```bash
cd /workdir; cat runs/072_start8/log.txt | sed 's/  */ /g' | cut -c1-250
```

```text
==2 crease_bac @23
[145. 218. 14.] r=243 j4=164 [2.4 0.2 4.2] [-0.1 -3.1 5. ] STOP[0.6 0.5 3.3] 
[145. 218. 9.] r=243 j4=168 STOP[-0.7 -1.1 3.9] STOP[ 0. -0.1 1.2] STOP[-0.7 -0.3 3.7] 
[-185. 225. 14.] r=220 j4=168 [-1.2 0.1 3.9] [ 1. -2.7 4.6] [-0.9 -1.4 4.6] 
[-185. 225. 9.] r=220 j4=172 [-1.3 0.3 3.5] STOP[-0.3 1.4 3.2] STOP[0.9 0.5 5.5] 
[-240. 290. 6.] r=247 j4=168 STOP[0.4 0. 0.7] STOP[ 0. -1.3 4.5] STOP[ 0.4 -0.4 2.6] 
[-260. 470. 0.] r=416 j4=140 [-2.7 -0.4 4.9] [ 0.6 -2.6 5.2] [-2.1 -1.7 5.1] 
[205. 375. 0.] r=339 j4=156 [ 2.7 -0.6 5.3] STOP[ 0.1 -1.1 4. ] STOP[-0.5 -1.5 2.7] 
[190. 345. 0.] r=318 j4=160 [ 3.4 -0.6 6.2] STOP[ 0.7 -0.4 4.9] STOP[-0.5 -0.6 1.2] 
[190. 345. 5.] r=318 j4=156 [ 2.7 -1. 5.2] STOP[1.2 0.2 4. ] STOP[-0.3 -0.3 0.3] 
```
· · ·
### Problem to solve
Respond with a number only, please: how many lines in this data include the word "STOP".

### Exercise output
7